Celebrate an anniversary at an intimate, dinner theater-esque omakase spot downtown. Toast a birthday at a plush Syrian restaurant in Outremont. Celebrate a family reunion at a tapas and paella stalwart where the cava flows generously. And when the temperatures dip, opt for a cozy celebration at an Old Montreal gem that evokes a rustic-chic wood cabin.
While Montreal’s dining rooms tend to skew small (often around 40 seats), there are options for group gatherings, too. Book a table at one of these 14 delectable destinations for any special occasion.
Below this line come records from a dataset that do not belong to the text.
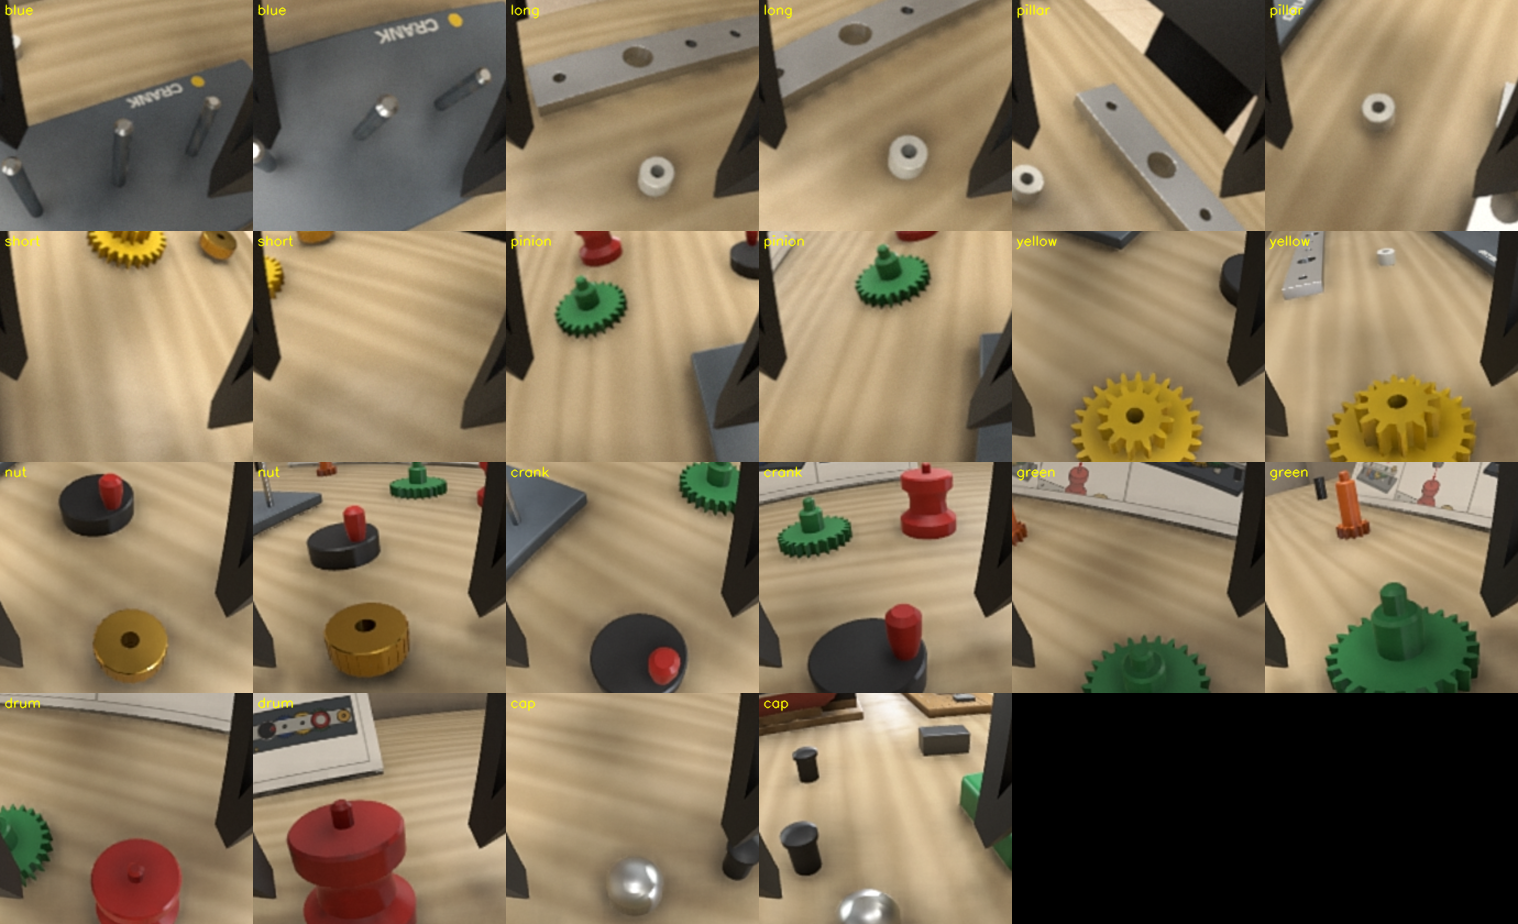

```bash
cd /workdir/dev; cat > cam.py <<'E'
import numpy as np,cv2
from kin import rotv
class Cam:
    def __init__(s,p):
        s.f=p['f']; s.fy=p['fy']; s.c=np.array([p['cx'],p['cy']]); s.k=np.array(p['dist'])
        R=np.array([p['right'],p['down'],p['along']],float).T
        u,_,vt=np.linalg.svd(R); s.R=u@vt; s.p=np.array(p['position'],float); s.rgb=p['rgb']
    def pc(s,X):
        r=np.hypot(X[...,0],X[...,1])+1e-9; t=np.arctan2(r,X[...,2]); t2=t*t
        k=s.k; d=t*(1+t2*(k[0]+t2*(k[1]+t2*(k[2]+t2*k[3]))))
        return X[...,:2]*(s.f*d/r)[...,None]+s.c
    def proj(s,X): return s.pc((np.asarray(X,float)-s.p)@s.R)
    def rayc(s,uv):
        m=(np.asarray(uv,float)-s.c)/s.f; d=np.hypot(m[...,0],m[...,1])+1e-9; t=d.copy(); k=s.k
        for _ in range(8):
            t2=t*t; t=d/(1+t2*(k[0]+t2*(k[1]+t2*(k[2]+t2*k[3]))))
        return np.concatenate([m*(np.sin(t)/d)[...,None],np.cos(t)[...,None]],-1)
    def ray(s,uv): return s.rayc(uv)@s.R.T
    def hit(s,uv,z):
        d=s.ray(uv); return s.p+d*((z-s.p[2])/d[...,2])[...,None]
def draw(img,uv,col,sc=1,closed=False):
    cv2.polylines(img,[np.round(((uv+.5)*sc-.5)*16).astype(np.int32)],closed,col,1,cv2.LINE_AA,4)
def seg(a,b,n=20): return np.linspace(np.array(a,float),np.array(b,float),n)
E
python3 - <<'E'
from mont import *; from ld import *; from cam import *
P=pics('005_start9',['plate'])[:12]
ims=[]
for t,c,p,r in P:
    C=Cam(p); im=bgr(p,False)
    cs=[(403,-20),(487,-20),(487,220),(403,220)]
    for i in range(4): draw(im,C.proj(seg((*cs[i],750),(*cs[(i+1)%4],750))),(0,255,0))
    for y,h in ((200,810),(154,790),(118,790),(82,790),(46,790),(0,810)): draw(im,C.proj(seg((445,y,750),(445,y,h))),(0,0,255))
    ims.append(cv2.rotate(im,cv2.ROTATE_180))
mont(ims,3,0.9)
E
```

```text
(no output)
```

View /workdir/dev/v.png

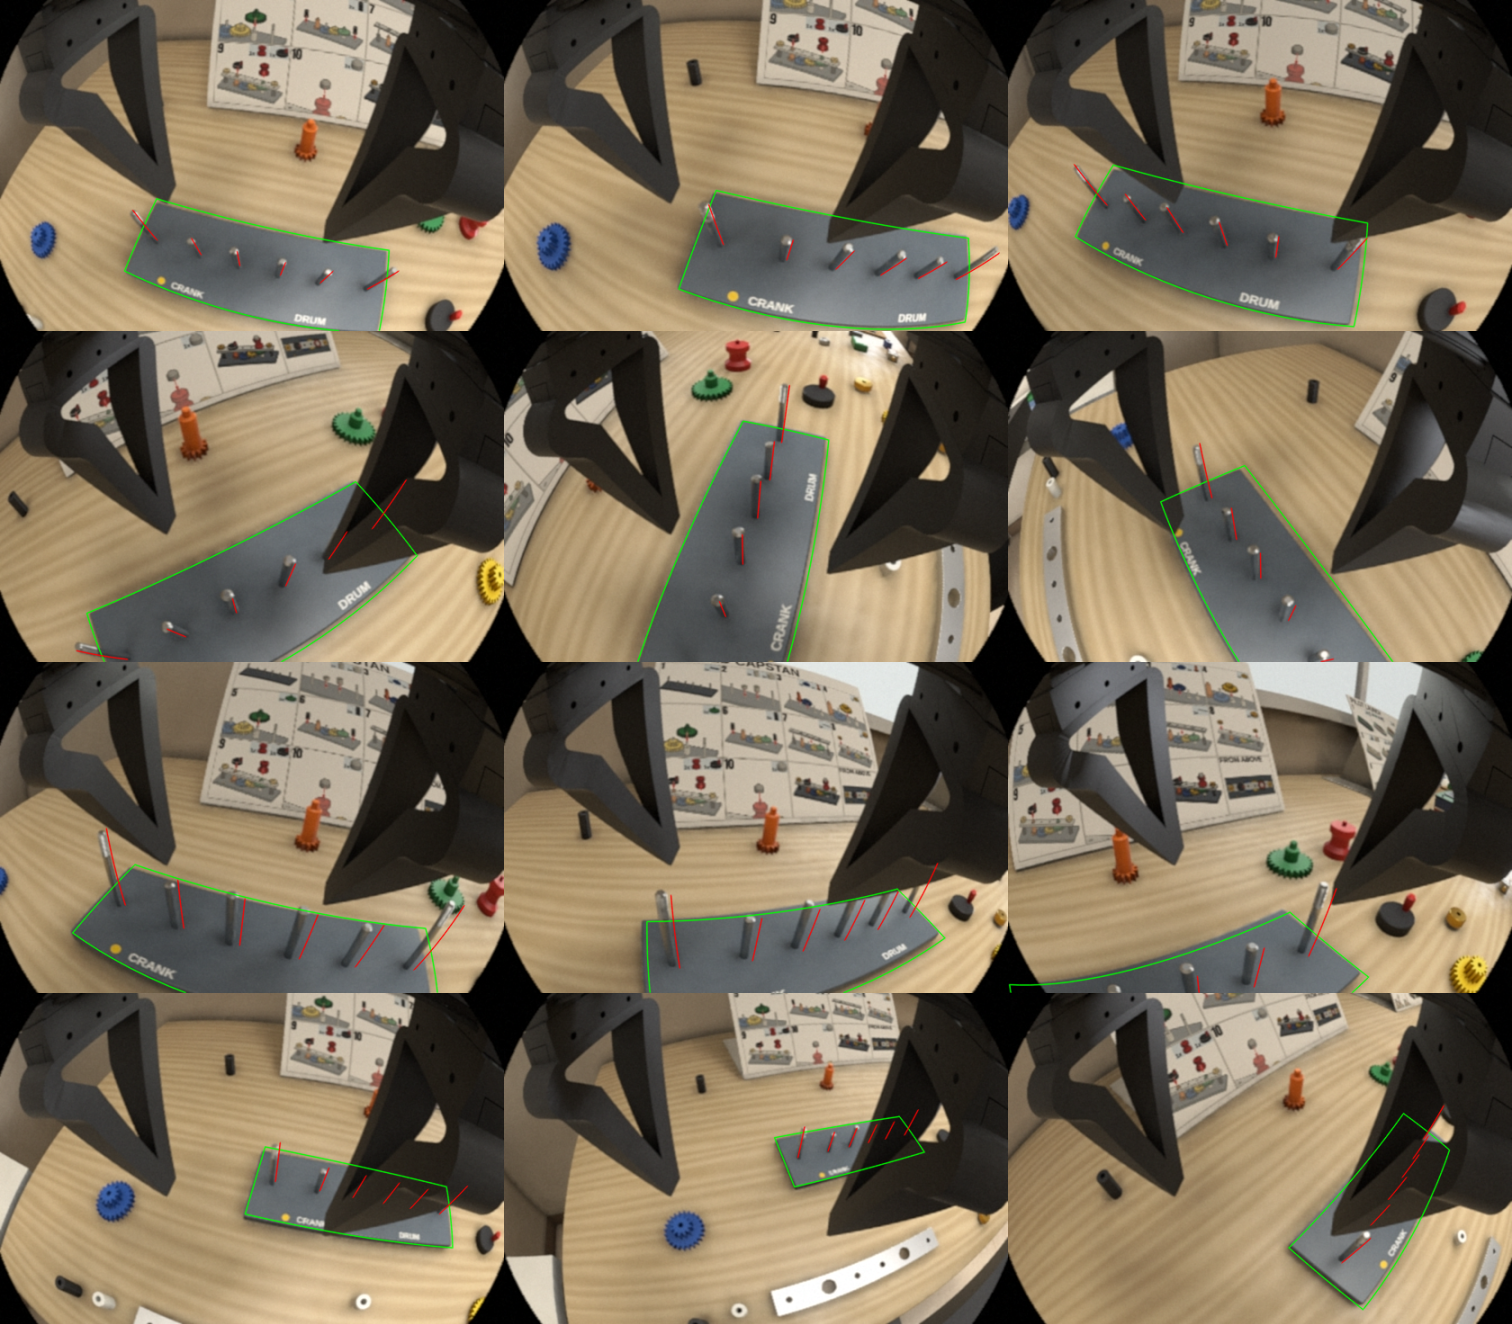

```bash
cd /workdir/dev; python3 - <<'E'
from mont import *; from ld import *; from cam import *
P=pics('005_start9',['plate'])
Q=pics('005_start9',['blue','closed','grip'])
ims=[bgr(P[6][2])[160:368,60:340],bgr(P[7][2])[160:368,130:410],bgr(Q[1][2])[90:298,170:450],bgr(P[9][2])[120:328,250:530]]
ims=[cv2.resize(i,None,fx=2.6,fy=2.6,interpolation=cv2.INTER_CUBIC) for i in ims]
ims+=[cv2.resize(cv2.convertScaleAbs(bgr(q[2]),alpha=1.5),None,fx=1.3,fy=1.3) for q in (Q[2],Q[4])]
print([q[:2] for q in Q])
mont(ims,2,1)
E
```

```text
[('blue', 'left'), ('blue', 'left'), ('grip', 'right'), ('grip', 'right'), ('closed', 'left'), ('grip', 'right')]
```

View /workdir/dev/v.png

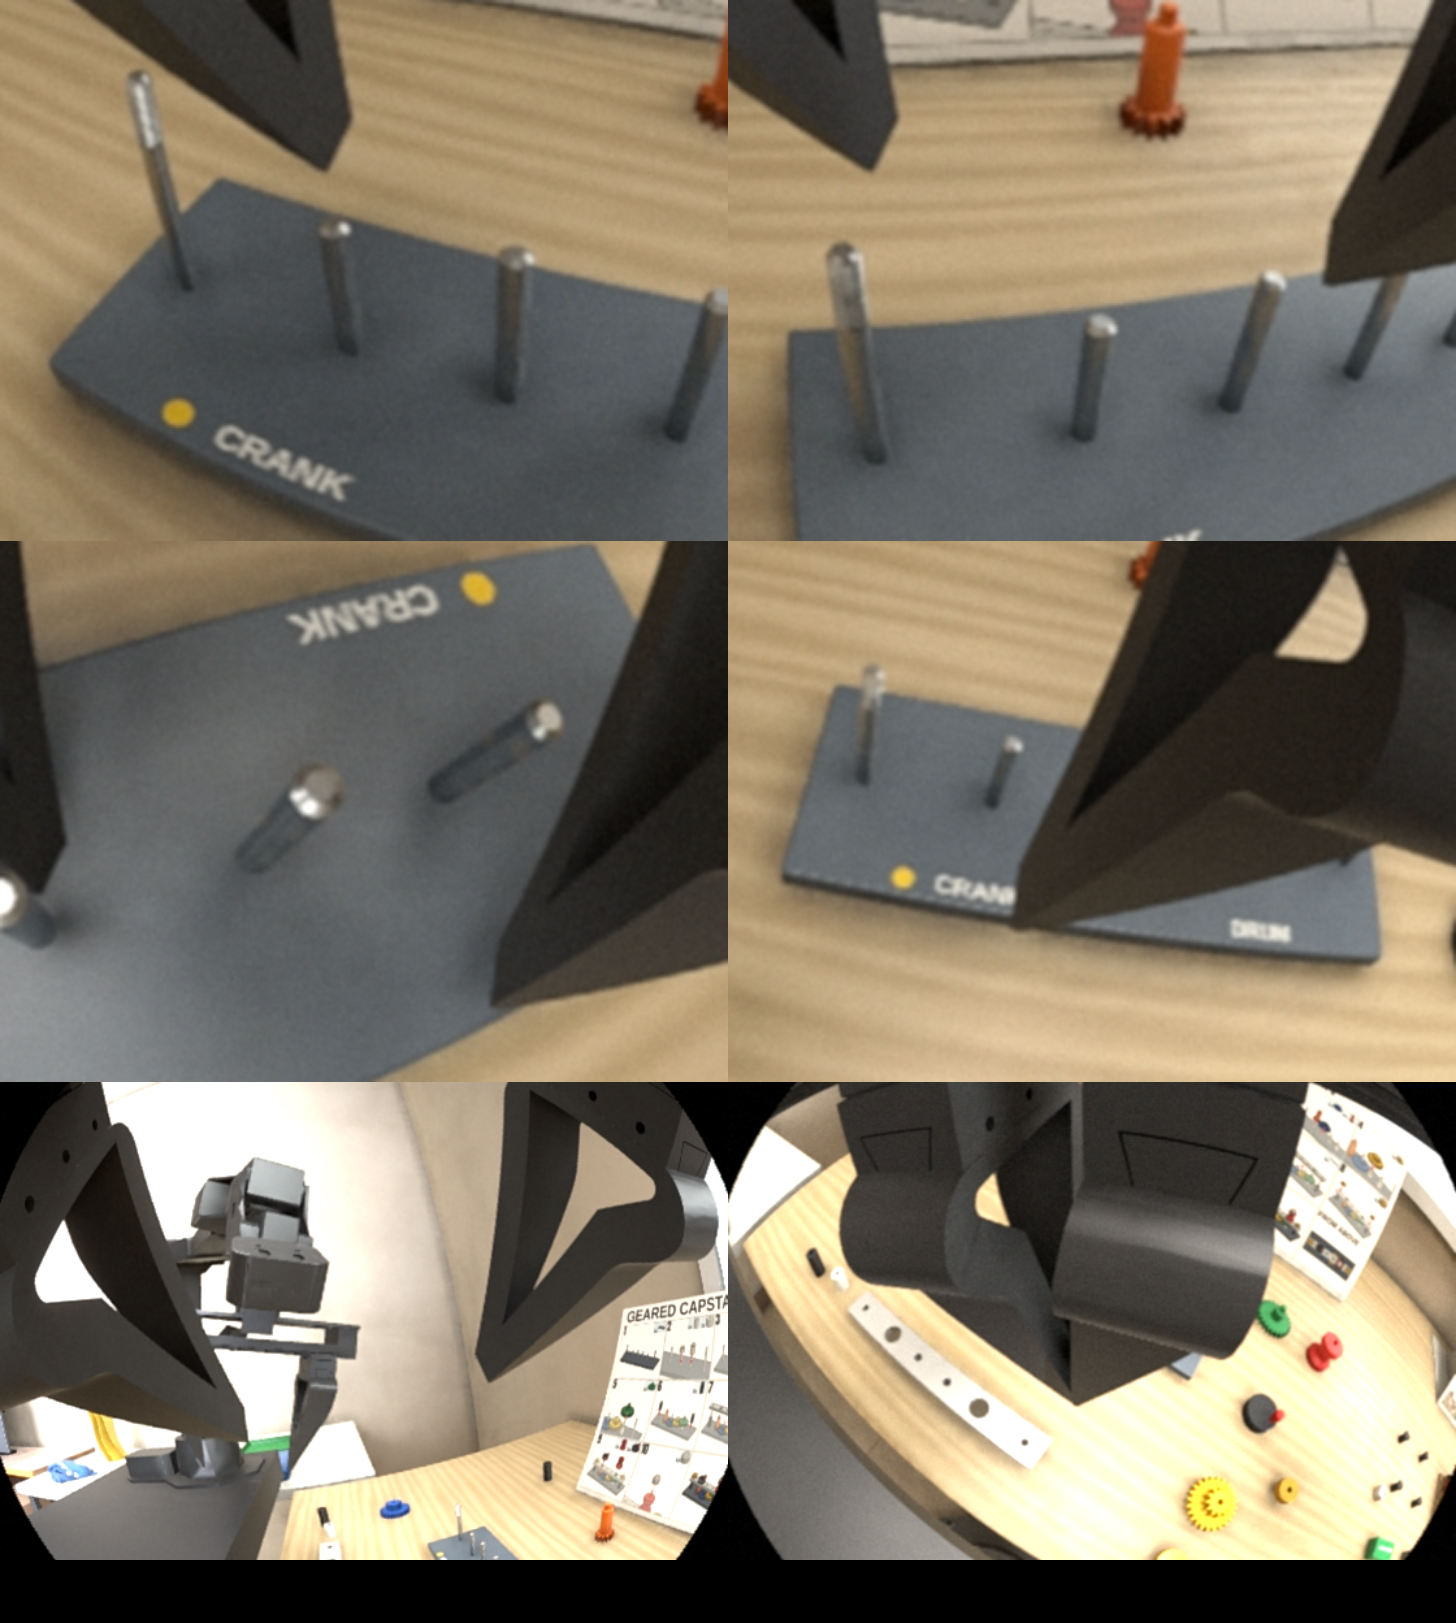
Easily one of Montreal’s most acclaimed dining destinations, Damas is the place for a plush Persian dinner party. Take a seat in the red velvet dining room (or on the leafy side-street terrasse in warmer months) to kick off your special night. The large dining room is a great setting for group celebrations. The shareable tasting menu is worthy of many festivities, featuring beloved Syrian classics falafel and hummus, plus succulent octopus salad, char-grilled shish taouk (skewered chicken), and more. The à la carte route features meaty braises. Don’t skip the cocktails, which highlight Middle Eastern flavors, including apricot and pomegranate. There’s an extensive wine list, too.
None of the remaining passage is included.